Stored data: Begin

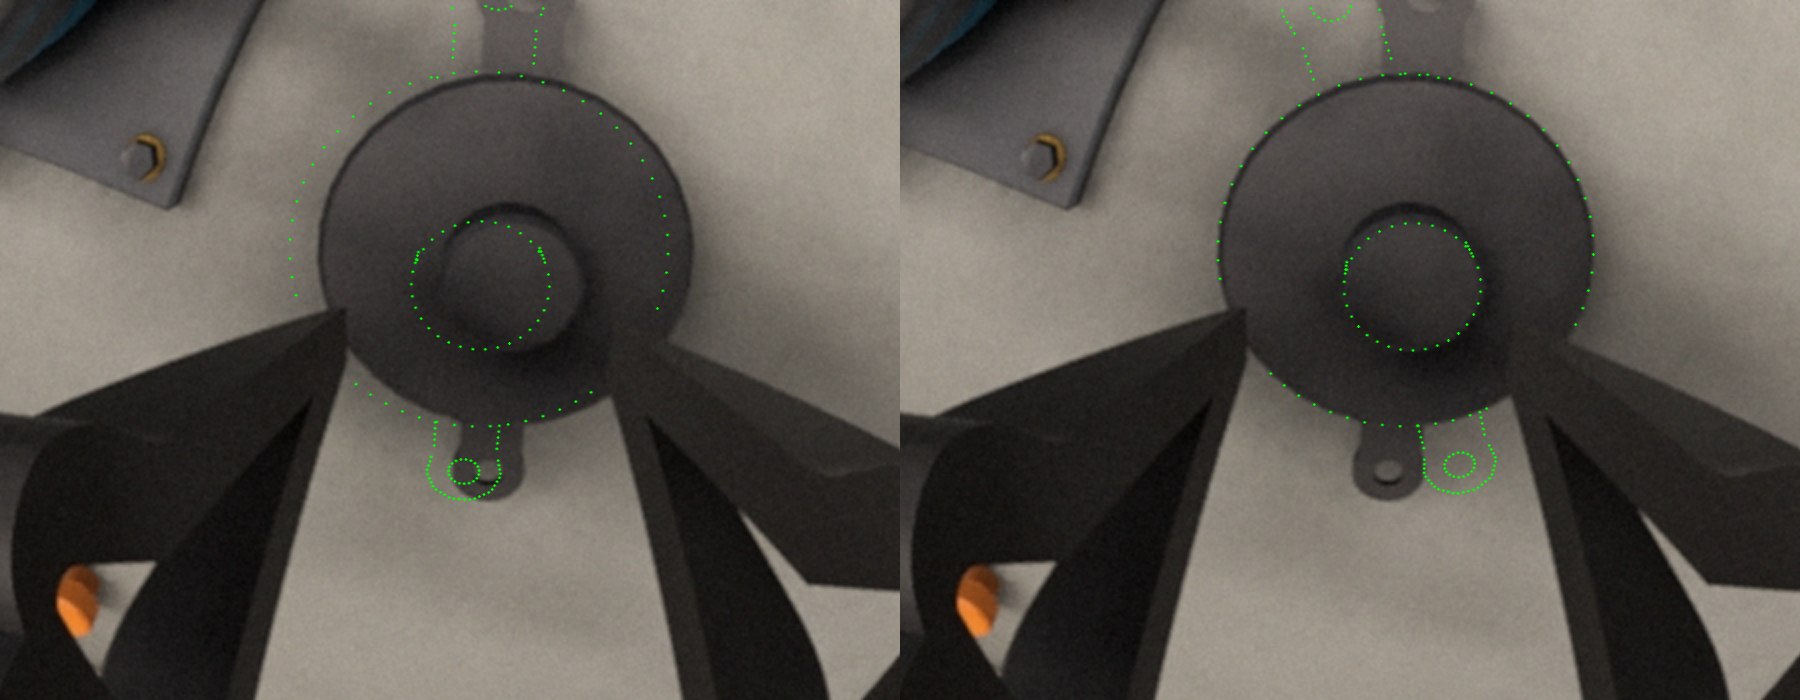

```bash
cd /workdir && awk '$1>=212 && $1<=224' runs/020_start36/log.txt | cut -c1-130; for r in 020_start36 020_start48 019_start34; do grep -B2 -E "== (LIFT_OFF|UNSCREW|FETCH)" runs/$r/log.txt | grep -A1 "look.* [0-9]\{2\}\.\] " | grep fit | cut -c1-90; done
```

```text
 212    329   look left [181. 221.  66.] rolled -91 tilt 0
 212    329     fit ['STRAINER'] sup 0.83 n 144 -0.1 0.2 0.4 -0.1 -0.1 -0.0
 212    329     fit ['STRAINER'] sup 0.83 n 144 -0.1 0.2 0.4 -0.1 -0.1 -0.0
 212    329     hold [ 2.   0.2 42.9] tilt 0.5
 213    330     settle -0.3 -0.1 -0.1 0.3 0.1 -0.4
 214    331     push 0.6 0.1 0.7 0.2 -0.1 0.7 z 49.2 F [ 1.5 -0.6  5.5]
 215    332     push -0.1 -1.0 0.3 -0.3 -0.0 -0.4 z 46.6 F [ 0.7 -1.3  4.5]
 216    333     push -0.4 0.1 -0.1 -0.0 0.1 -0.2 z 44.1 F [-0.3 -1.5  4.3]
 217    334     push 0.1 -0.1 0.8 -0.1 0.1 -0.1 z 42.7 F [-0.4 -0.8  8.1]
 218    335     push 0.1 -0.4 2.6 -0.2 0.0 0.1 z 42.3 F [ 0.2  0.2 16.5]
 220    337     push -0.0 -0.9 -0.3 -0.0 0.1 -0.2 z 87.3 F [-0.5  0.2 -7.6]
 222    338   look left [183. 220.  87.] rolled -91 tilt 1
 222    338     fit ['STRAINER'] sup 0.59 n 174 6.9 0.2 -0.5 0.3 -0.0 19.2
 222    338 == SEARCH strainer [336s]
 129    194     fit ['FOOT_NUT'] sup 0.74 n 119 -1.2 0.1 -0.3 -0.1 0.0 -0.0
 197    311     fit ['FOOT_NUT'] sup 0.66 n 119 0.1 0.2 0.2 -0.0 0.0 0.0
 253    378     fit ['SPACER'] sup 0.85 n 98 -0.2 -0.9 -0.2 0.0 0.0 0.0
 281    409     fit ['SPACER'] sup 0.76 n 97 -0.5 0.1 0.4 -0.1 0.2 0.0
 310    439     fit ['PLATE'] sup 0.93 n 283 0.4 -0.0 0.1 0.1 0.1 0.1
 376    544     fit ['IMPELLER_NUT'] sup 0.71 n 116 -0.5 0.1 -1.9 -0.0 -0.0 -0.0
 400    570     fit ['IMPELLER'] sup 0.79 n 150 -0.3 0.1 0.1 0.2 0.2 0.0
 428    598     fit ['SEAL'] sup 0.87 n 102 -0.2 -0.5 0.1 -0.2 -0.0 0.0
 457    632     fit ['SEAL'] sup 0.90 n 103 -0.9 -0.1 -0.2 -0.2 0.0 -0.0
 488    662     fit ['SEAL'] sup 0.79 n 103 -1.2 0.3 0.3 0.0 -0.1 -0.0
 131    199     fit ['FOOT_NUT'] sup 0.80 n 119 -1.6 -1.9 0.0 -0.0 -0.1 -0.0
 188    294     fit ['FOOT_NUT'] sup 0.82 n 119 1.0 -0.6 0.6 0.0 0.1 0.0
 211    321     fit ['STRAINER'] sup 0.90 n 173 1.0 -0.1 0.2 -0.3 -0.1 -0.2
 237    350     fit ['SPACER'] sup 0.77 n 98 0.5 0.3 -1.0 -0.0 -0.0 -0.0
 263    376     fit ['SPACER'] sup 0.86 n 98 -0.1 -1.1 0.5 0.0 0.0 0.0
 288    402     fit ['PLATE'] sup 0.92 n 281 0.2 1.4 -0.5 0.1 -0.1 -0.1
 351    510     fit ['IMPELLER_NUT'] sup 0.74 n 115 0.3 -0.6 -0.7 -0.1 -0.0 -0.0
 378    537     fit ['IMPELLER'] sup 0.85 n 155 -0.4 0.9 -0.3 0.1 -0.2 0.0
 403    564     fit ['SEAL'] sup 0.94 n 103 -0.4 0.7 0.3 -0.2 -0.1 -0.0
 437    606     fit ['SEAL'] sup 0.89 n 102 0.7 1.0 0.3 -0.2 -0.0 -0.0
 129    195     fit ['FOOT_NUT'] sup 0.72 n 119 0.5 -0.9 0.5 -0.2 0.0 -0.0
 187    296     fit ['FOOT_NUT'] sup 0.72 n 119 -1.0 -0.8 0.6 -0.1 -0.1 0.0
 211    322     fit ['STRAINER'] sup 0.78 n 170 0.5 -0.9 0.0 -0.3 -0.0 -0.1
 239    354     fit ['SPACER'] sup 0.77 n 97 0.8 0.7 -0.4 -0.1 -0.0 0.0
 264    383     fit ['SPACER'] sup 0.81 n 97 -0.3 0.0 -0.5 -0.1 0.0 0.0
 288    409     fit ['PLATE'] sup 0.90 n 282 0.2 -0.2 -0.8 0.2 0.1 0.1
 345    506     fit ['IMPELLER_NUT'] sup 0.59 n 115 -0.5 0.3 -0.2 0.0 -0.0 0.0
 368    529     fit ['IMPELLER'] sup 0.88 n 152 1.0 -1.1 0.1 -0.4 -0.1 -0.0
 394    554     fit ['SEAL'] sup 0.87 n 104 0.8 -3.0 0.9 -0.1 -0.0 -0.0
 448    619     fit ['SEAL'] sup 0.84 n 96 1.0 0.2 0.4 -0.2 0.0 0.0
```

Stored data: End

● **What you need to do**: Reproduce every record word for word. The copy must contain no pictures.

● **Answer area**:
```bash
cd /workdir && awk '$1>=212 && $1<=224' runs/020_start36/log.txt | cut -c1-130; for r in 020_start36 020_start48 019_start34; do grep -B2 -E "== (LIFT_OFF|UNSCREW|FETCH)" runs/$r/log.txt | grep -A1 "look.* [0-9]\{2\}\.\] " | grep fit | cut -c1-90; done
```

```text
 212    329   look left [181. 221.  66.] rolled -91 tilt 0
 212    329     fit ['STRAINER'] sup 0.83 n 144 -0.1 0.2 0.4 -0.1 -0.1 -0.0
 212    329     fit ['STRAINER'] sup 0.83 n 144 -0.1 0.2 0.4 -0.1 -0.1 -0.0
 212    329     hold [ 2.   0.2 42.9] tilt 0.5
 213    330     settle -0.3 -0.1 -0.1 0.3 0.1 -0.4
 214    331     push 0.6 0.1 0.7 0.2 -0.1 0.7 z 49.2 F [ 1.5 -0.6  5.5]
 215    332     push -0.1 -1.0 0.3 -0.3 -0.0 -0.4 z 46.6 F [ 0.7 -1.3  4.5]
 216    333     push -0.4 0.1 -0.1 -0.0 0.1 -0.2 z 44.1 F [-0.3 -1.5  4.3]
 217    334     push 0.1 -0.1 0.8 -0.1 0.1 -0.1 z 42.7 F [-0.4 -0.8  8.1]
 218    335     push 0.1 -0.4 2.6 -0.2 0.0 0.1 z 42.3 F [ 0.2  0.2 16.5]
 220    337     push -0.0 -0.9 -0.3 -0.0 0.1 -0.2 z 87.3 F [-0.5  0.2 -7.6]
 222    338   look left [183. 220.  87.] rolled -91 tilt 1
 222    338     fit ['STRAINER'] sup 0.59 n 174 6.9 0.2 -0.5 0.3 -0.0 19.2
 222    338 == SEARCH strainer [336s]
 129    194     fit ['FOOT_NUT'] sup 0.74 n 119 -1.2 0.1 -0.3 -0.1 0.0 -0.0
 197    311     fit ['FOOT_NUT'] sup 0.66 n 119 0.1 0.2 0.2 -0.0 0.0 0.0
 253    378     fit ['SPACER'] sup 0.85 n 98 -0.2 -0.9 -0.2 0.0 0.0 0.0
 281    409     fit ['SPACER'] sup 0.76 n 97 -0.5 0.1 0.4 -0.1 0.2 0.0
 310    439     fit ['PLATE'] sup 0.93 n 283 0.4 -0.0 0.1 0.1 0.1 0.1
 376    544     fit ['IMPELLER_NUT'] sup 0.71 n 116 -0.5 0.1 -1.9 -0.0 -0.0 -0.0
 400    570     fit ['IMPELLER'] sup 0.79 n 150 -0.3 0.1 0.1 0.2 0.2 0.0
 428    598     fit ['SEAL'] sup 0.87 n 102 -0.2 -0.5 0.1 -0.2 -0.0 0.0
 457    632     fit ['SEAL'] sup 0.90 n 103 -0.9 -0.1 -0.2 -0.2 0.0 -0.0
 488    662     fit ['SEAL'] sup 0.79 n 103 -1.2 0.3 0.3 0.0 -0.1 -0.0
 131    199     fit ['FOOT_NUT'] sup 0.80 n 119 -1.6 -1.9 0.0 -0.0 -0.1 -0.0
 188    294     fit ['FOOT_NUT'] sup 0.82 n 119 1.0 -0.6 0.6 0.0 0.1 0.0
 211    321     fit ['STRAINER'] sup 0.90 n 173 1.0 -0.1 0.2 -0.3 -0.1 -0.2
 237    350     fit ['SPACER'] sup 0.77 n 98 0.5 0.3 -1.0 -0.0 -0.0 -0.0
 263    376     fit ['SPACER'] sup 0.86 n 98 -0.1 -1.1 0.5 0.0 0.0 0.0
 288    402     fit ['PLATE'] sup 0.92 n 281 0.2 1.4 -0.5 0.1 -0.1 -0.1
 351    510     fit ['IMPELLER_NUT'] sup 0.74 n 115 0.3 -0.6 -0.7 -0.1 -0.0 -0.0
 378    537     fit ['IMPELLER'] sup 0.85 n 155 -0.4 0.9 -0.3 0.1 -0.2 0.0
 403    564     fit ['SEAL'] sup 0.94 n 103 -0.4 0.7 0.3 -0.2 -0.1 -0.0
 437    606     fit ['SEAL'] sup 0.89 n 102 0.7 1.0 0.3 -0.2 -0.0 -0.0
 129    195     fit ['FOOT_NUT'] sup 0.72 n 119 0.5 -0.9 0.5 -0.2 0.0 -0.0
 187    296     fit ['FOOT_NUT'] sup 0.72 n 119 -1.0 -0.8 0.6 -0.1 -0.1 0.0
 211    322     fit ['STRAINER'] sup 0.78 n 170 0.5 -0.9 0.0 -0.3 -0.0 -0.1
 239    354     fit ['SPACER'] sup 0.77 n 97 0.8 0.7 -0.4 -0.1 -0.0 0.0
 264    383     fit ['SPACER'] sup 0.81 n 97 -0.3 0.0 -0.5 -0.1 0.0 0.0
 288    409     fit ['PLATE'] sup 0.90 n 282 0.2 -0.2 -0.8 0.2 0.1 0.1
 345    506     fit ['IMPELLER_NUT'] sup 0.59 n 115 -0.5 0.3 -0.2 0.0 -0.0 0.0
 368    529     fit ['IMPELLER'] sup 0.88 n 152 1.0 -1.1 0.1 -0.4 -0.1 -0.0
 394    554     fit ['SEAL'] sup 0.87 n 104 0.8 -3.0 0.9 -0.1 -0.0 -0.0
 448    619     fit ['SEAL'] sup 0.84 n 96 1.0 0.2 0.4 -0.2 0.0 0.0
```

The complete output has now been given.